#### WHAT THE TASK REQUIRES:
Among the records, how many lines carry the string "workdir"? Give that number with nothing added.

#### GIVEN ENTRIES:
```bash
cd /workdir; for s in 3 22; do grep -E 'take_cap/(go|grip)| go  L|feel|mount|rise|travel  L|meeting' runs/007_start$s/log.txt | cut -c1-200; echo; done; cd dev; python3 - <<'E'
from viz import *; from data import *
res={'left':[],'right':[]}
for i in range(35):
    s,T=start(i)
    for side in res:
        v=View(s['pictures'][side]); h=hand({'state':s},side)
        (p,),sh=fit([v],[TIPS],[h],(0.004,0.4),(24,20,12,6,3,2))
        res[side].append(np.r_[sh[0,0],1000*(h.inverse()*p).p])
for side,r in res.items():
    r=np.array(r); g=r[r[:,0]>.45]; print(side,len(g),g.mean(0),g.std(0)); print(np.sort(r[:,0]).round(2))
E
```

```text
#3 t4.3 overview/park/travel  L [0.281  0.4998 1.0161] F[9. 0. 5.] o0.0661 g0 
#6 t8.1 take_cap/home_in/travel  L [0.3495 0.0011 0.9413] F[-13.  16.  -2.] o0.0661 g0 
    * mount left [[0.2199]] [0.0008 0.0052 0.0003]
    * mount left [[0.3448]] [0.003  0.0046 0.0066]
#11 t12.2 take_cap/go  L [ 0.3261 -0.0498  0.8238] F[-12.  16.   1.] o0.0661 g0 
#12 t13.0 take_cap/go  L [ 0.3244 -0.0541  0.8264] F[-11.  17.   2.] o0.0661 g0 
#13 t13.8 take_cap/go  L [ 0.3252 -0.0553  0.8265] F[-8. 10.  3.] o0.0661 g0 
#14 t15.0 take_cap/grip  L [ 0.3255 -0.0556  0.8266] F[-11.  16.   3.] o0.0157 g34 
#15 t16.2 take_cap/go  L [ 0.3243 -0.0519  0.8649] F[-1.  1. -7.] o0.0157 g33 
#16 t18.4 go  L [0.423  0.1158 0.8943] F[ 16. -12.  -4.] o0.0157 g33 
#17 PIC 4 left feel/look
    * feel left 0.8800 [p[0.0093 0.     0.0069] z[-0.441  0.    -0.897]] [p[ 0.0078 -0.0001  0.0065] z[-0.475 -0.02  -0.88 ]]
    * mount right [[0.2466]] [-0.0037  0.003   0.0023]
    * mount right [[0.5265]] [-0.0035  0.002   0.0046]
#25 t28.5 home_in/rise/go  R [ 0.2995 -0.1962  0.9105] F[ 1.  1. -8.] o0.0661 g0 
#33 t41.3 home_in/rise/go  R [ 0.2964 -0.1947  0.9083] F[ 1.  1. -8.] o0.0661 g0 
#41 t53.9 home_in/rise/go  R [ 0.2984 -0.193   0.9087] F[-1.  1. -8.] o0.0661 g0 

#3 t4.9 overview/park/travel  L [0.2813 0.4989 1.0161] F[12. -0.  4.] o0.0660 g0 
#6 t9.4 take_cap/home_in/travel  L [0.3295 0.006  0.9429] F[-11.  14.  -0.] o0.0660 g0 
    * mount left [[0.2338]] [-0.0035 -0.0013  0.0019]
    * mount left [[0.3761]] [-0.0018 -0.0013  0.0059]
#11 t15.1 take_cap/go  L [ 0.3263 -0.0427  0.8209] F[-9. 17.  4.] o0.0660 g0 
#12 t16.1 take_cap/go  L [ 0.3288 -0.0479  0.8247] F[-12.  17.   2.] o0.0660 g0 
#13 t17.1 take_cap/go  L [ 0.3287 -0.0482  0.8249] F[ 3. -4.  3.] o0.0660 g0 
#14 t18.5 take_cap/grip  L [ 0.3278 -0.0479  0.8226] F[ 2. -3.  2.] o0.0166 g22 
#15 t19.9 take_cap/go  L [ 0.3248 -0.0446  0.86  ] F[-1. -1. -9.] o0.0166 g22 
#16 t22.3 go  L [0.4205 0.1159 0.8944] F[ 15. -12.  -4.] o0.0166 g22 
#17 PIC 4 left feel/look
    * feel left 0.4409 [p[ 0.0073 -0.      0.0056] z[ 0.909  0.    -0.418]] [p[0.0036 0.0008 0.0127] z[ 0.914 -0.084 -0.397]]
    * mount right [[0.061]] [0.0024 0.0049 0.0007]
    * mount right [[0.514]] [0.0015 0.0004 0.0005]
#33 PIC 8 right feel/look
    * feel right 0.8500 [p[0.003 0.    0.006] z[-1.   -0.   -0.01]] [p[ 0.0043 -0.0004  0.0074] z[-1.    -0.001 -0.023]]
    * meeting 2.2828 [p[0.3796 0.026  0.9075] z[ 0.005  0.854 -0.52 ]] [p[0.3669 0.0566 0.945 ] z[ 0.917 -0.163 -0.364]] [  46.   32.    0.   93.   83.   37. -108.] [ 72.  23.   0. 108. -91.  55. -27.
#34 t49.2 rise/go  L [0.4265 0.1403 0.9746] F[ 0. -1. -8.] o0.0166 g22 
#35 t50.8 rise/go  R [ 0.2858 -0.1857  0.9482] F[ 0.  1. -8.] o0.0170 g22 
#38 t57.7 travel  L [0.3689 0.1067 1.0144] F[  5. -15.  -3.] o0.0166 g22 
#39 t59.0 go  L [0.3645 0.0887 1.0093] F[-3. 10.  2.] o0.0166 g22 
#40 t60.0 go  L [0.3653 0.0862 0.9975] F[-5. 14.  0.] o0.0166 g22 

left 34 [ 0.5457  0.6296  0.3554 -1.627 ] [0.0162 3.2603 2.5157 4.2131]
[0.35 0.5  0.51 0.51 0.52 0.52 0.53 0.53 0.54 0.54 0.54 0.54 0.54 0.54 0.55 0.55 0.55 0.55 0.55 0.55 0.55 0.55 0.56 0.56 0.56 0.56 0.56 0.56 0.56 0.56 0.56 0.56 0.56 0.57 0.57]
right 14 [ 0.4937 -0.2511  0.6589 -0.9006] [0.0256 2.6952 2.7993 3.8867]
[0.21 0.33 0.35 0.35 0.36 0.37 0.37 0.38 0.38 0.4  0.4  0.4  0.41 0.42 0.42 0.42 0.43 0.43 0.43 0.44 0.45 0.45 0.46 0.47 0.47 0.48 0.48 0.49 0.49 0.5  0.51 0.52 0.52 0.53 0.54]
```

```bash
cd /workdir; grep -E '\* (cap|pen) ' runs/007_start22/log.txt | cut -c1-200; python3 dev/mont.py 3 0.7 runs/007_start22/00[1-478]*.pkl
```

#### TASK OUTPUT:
2